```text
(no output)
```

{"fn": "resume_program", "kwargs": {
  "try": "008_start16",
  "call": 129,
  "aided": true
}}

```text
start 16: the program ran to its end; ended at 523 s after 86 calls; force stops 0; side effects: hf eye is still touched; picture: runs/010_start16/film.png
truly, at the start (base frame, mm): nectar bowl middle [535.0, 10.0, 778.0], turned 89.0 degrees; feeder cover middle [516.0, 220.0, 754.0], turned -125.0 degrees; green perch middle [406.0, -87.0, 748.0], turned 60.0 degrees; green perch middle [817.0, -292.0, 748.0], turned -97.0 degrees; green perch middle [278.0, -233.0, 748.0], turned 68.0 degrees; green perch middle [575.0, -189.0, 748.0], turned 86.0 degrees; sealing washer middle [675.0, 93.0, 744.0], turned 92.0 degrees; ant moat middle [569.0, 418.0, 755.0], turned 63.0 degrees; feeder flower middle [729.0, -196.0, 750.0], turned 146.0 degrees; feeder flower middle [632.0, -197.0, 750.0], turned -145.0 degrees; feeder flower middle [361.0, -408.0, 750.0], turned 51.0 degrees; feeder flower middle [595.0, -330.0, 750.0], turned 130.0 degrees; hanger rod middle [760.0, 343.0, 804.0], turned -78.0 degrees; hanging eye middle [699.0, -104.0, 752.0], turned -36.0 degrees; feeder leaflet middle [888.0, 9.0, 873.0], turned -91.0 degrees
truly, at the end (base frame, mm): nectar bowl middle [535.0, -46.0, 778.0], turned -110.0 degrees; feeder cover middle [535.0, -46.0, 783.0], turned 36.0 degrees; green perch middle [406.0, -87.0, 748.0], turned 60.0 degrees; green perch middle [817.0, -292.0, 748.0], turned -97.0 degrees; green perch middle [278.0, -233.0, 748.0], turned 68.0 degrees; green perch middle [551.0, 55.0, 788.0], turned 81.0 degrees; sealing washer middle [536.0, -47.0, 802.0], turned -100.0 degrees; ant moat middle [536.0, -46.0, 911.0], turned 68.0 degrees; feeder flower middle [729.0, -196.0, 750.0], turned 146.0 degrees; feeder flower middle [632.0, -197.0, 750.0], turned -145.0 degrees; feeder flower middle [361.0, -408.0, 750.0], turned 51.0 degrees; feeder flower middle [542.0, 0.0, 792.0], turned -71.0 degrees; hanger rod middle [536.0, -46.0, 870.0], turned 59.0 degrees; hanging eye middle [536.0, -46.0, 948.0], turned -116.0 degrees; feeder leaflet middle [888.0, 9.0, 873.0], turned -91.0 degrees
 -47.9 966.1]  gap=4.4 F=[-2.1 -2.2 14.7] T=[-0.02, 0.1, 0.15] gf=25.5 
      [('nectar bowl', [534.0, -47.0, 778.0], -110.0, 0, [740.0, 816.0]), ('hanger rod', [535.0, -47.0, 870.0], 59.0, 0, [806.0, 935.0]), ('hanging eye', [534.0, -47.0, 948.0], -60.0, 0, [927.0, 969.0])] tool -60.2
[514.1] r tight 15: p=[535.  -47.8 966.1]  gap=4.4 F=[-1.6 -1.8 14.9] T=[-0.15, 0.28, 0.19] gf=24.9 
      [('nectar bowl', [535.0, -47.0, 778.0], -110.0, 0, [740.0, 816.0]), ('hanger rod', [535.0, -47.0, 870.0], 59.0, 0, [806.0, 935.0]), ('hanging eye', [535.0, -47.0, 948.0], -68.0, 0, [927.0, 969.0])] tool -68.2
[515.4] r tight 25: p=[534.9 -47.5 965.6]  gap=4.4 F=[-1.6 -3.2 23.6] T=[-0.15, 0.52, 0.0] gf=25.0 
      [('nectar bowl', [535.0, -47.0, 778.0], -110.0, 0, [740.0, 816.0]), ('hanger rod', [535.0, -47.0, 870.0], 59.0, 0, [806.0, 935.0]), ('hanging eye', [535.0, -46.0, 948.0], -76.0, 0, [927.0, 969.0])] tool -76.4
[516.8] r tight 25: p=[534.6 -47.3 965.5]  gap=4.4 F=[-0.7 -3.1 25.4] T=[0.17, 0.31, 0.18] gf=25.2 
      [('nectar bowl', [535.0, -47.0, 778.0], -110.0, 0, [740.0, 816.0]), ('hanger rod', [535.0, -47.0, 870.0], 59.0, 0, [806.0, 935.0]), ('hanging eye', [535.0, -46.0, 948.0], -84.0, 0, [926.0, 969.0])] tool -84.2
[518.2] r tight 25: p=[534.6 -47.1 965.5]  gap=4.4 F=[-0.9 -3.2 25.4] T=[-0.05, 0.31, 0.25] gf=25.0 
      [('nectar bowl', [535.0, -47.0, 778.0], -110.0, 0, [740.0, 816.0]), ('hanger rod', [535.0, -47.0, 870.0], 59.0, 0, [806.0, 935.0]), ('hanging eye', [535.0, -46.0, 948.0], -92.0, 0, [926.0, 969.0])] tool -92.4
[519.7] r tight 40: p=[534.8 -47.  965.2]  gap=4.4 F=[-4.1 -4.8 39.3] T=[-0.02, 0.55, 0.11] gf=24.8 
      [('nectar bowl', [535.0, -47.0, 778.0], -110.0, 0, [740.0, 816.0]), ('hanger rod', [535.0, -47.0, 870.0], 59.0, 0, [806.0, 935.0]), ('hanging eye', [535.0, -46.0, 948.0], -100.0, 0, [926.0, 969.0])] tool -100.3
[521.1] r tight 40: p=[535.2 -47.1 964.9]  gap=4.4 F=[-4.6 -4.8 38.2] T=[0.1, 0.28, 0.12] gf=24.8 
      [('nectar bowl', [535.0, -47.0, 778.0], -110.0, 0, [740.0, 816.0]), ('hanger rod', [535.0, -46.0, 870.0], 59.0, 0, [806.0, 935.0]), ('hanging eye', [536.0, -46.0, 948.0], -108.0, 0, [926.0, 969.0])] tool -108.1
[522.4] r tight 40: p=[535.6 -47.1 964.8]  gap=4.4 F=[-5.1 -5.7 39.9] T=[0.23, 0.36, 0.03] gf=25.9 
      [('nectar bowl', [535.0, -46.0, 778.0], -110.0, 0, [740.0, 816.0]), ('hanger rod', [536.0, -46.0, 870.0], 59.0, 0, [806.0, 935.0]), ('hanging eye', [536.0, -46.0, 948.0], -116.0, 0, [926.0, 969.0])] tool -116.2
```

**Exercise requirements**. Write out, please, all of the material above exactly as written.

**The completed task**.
```text
(no output)
```

{"fn": "resume_program", "kwargs": {
  "try": "008_start16",
  "call": 129,
  "aided": true
}}

```text
start 16: the program ran to its end; ended at 523 s after 86 calls; force stops 0; side effects: hf eye is still touched; picture: runs/010_start16/film.png
truly, at the start (base frame, mm): nectar bowl middle [535.0, 10.0, 778.0], turned 89.0 degrees; feeder cover middle [516.0, 220.0, 754.0], turned -125.0 degrees; green perch middle [406.0, -87.0, 748.0], turned 60.0 degrees; green perch middle [817.0, -292.0, 748.0], turned -97.0 degrees; green perch middle [278.0, -233.0, 748.0], turned 68.0 degrees; green perch middle [575.0, -189.0, 748.0], turned 86.0 degrees; sealing washer middle [675.0, 93.0, 744.0], turned 92.0 degrees; ant moat middle [569.0, 418.0, 755.0], turned 63.0 degrees; feeder flower middle [729.0, -196.0, 750.0], turned 146.0 degrees; feeder flower middle [632.0, -197.0, 750.0], turned -145.0 degrees; feeder flower middle [361.0, -408.0, 750.0], turned 51.0 degrees; feeder flower middle [595.0, -330.0, 750.0], turned 130.0 degrees; hanger rod middle [760.0, 343.0, 804.0], turned -78.0 degrees; hanging eye middle [699.0, -104.0, 752.0], turned -36.0 degrees; feeder leaflet middle [888.0, 9.0, 873.0], turned -91.0 degrees
truly, at the end (base frame, mm): nectar bowl middle [535.0, -46.0, 778.0], turned -110.0 degrees; feeder cover middle [535.0, -46.0, 783.0], turned 36.0 degrees; green perch middle [406.0, -87.0, 748.0], turned 60.0 degrees; green perch middle [817.0, -292.0, 748.0], turned -97.0 degrees; green perch middle [278.0, -233.0, 748.0], turned 68.0 degrees; green perch middle [551.0, 55.0, 788.0], turned 81.0 degrees; sealing washer middle [536.0, -47.0, 802.0], turned -100.0 degrees; ant moat middle [536.0, -46.0, 911.0], turned 68.0 degrees; feeder flower middle [729.0, -196.0, 750.0], turned 146.0 degrees; feeder flower middle [632.0, -197.0, 750.0], turned -145.0 degrees; feeder flower middle [361.0, -408.0, 750.0], turned 51.0 degrees; feeder flower middle [542.0, 0.0, 792.0], turned -71.0 degrees; hanger rod middle [536.0, -46.0, 870.0], turned 59.0 degrees; hanging eye middle [536.0, -46.0, 948.0], turned -116.0 degrees; feeder leaflet middle [888.0, 9.0, 873.0], turned -91.0 degrees
 -47.9 966.1]  gap=4.4 F=[-2.1 -2.2 14.7] T=[-0.02, 0.1, 0.15] gf=25.5 
      [('nectar bowl', [534.0, -47.0, 778.0], -110.0, 0, [740.0, 816.0]), ('hanger rod', [535.0, -47.0, 870.0], 59.0, 0, [806.0, 935.0]), ('hanging eye', [534.0, -47.0, 948.0], -60.0, 0, [927.0, 969.0])] tool -60.2
[514.1] r tight 15: p=[535.  -47.8 966.1]  gap=4.4 F=[-1.6 -1.8 14.9] T=[-0.15, 0.28, 0.19] gf=24.9 
      [('nectar bowl', [535.0, -47.0, 778.0], -110.0, 0, [740.0, 816.0]), ('hanger rod', [535.0, -47.0, 870.0], 59.0, 0, [806.0, 935.0]), ('hanging eye', [535.0, -47.0, 948.0], -68.0, 0, [927.0, 969.0])] tool -68.2
[515.4] r tight 25: p=[534.9 -47.5 965.6]  gap=4.4 F=[-1.6 -3.2 23.6] T=[-0.15, 0.52, 0.0] gf=25.0 
      [('nectar bowl', [535.0, -47.0, 778.0], -110.0, 0, [740.0, 816.0]), ('hanger rod', [535.0, -47.0, 870.0], 59.0, 0, [806.0, 935.0]), ('hanging eye', [535.0, -46.0, 948.0], -76.0, 0, [927.0, 969.0])] tool -76.4
[516.8] r tight 25: p=[534.6 -47.3 965.5]  gap=4.4 F=[-0.7 -3.1 25.4] T=[0.17, 0.31, 0.18] gf=25.2 
      [('nectar bowl', [535.0, -47.0, 778.0], -110.0, 0, [740.0, 816.0]), ('hanger rod', [535.0, -47.0, 870.0], 59.0, 0, [806.0, 935.0]), ('hanging eye', [535.0, -46.0, 948.0], -84.0, 0, [926.0, 969.0])] tool -84.2
[518.2] r tight 25: p=[534.6 -47.1 965.5]  gap=4.4 F=[-0.9 -3.2 25.4] T=[-0.05, 0.31, 0.25] gf=25.0 
      [('nectar bowl', [535.0, -47.0, 778.0], -110.0, 0, [740.0, 816.0]), ('hanger rod', [535.0, -47.0, 870.0], 59.0, 0, [806.0, 935.0]), ('hanging eye', [535.0, -46.0, 948.0], -92.0, 0, [926.0, 969.0])] tool -92.4
[519.7] r tight 40: p=[534.8 -47.  965.2]  gap=4.4 F=[-4.1 -4.8 39.3] T=[-0.02, 0.55, 0.11] gf=24.8 
      [('nectar bowl', [535.0, -47.0, 778.0], -110.0, 0, [740.0, 816.0]), ('hanger rod', [535.0, -47.0, 870.0], 59.0, 0, [806.0, 935.0]), ('hanging eye', [535.0, -46.0, 948.0], -100.0, 0, [926.0, 969.0])] tool -100.3
[521.1] r tight 40: p=[535.2 -47.1 964.9]  gap=4.4 F=[-4.6 -4.8 38.2] T=[0.1, 0.28, 0.12] gf=24.8 
      [('nectar bowl', [535.0, -47.0, 778.0], -110.0, 0, [740.0, 816.0]), ('hanger rod', [535.0, -46.0, 870.0], 59.0, 0, [806.0, 935.0]), ('hanging eye', [536.0, -46.0, 948.0], -108.0, 0, [926.0, 969.0])] tool -108.1
[522.4] r tight 40: p=[535.6 -47.1 964.8]  gap=4.4 F=[-5.1 -5.7 39.9] T=[0.23, 0.36, 0.03] gf=25.9 
      [('nectar bowl', [535.0, -46.0, 778.0], -110.0, 0, [740.0, 816.0]), ('hanger rod', [536.0, -46.0, 870.0], 59.0, 0, [806.0, 935.0]), ('hanging eye', [536.0, -46.0, 948.0], -116.0, 0, [926.0, 969.0])] tool -116.2
```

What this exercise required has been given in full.